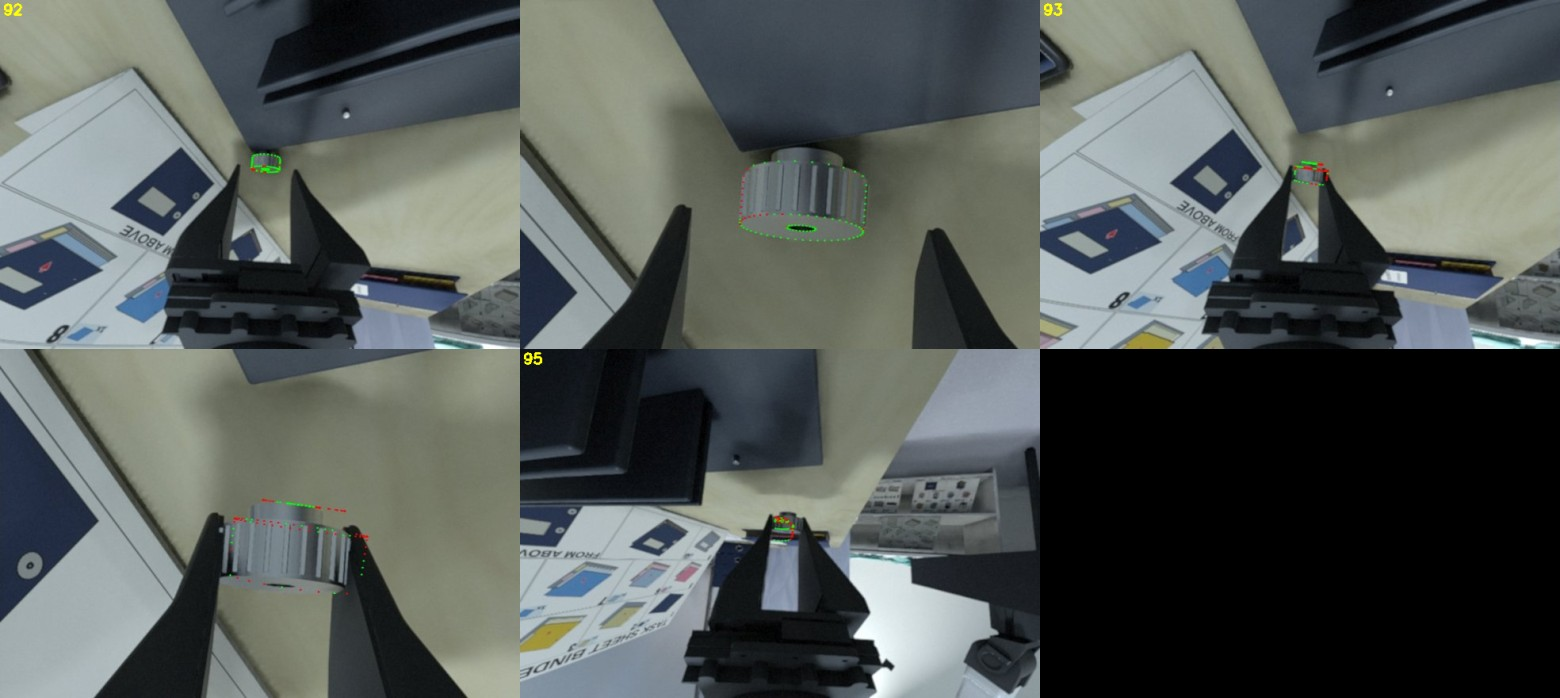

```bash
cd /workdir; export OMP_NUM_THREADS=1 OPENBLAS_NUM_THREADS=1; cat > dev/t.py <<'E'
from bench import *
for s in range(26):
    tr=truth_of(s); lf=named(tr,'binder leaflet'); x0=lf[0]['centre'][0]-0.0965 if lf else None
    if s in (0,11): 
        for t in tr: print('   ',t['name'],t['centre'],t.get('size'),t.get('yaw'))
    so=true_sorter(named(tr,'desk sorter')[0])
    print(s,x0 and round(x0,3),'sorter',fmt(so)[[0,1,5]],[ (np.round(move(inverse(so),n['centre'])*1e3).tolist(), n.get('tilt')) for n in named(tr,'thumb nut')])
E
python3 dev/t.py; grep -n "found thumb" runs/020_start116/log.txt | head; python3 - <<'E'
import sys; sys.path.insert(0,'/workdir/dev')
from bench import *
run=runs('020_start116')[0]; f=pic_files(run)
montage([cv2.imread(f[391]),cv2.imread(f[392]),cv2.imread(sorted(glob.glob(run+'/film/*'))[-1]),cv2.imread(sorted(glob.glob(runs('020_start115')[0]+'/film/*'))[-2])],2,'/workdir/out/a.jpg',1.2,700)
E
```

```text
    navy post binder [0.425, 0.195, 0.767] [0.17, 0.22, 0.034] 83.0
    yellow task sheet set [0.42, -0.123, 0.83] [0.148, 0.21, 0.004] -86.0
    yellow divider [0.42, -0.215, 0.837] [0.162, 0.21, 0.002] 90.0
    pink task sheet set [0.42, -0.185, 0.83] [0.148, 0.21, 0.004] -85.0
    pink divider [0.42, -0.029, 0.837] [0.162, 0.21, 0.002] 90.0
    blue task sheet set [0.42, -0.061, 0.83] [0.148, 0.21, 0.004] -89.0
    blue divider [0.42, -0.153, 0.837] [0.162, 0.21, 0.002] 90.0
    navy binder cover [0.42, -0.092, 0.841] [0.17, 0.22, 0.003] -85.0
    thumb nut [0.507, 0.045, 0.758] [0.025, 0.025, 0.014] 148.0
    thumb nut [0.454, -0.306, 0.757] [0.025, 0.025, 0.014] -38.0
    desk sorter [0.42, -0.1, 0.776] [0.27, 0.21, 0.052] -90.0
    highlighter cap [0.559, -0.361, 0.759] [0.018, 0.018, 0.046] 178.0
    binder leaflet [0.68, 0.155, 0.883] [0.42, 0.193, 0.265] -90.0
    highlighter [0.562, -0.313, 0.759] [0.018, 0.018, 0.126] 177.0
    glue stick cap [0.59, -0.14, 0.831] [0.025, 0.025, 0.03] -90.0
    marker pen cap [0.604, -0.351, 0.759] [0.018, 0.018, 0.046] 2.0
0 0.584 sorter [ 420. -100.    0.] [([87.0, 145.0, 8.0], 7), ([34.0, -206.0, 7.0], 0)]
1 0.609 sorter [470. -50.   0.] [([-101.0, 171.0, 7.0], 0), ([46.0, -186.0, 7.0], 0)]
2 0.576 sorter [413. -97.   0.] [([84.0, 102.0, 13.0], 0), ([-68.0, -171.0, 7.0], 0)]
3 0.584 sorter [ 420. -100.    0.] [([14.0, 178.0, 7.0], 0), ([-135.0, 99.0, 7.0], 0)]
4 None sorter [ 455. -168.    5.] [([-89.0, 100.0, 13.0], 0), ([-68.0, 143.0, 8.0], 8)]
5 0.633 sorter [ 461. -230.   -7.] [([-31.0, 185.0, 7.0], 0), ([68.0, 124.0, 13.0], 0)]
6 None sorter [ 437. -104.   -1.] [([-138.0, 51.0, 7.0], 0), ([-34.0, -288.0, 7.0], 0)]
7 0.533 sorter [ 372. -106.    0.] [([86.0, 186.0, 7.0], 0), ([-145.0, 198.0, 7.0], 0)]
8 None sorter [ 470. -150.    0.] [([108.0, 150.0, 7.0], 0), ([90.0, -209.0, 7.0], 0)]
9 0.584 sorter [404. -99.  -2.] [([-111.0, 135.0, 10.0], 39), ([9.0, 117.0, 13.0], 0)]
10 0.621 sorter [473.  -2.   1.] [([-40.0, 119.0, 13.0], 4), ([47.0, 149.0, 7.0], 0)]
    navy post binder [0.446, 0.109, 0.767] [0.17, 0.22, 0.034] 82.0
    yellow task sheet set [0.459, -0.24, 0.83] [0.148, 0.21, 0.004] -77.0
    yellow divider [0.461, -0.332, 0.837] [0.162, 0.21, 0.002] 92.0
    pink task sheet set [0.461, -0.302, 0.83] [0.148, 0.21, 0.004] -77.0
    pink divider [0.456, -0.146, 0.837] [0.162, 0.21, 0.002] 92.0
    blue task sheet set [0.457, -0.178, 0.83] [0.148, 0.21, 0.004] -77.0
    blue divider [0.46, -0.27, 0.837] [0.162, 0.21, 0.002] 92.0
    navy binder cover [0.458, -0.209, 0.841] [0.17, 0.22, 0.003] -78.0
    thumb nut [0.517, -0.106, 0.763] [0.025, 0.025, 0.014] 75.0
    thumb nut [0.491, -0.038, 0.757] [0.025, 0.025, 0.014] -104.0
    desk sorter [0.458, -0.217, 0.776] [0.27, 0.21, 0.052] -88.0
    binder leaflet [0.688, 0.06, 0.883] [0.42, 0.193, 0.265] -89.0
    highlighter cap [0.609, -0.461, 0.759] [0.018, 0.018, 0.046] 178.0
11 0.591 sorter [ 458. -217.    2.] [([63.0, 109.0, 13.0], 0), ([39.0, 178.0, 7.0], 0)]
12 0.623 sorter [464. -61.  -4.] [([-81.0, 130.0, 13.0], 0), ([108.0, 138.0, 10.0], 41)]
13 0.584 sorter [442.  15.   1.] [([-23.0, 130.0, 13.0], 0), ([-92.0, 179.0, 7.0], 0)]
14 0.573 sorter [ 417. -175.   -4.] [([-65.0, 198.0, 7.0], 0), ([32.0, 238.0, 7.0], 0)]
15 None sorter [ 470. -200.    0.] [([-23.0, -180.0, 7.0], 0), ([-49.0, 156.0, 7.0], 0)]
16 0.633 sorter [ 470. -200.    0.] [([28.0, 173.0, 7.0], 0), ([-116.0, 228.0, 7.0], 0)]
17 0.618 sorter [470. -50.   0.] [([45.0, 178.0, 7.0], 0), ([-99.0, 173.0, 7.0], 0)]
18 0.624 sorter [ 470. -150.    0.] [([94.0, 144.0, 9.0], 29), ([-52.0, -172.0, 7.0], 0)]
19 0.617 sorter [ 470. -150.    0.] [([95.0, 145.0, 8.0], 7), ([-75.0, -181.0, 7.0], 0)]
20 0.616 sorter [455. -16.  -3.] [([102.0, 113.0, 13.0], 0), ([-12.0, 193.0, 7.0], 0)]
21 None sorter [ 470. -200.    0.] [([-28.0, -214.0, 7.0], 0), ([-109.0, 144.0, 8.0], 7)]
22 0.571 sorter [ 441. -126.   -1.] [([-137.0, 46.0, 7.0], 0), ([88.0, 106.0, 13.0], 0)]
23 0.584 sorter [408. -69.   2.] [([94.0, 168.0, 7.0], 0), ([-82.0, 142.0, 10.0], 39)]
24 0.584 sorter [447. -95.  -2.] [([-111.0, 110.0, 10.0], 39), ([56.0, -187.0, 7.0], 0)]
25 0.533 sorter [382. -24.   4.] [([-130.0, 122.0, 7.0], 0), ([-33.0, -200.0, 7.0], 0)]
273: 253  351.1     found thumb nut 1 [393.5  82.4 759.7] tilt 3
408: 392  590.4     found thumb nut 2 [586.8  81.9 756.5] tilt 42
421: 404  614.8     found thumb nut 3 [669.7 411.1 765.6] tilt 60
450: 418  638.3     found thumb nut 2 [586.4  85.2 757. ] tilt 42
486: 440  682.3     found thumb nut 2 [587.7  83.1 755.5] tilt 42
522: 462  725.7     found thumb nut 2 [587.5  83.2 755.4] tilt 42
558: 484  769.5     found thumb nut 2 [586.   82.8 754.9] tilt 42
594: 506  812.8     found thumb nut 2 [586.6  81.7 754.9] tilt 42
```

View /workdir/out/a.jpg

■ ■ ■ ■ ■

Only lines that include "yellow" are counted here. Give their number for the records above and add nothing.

4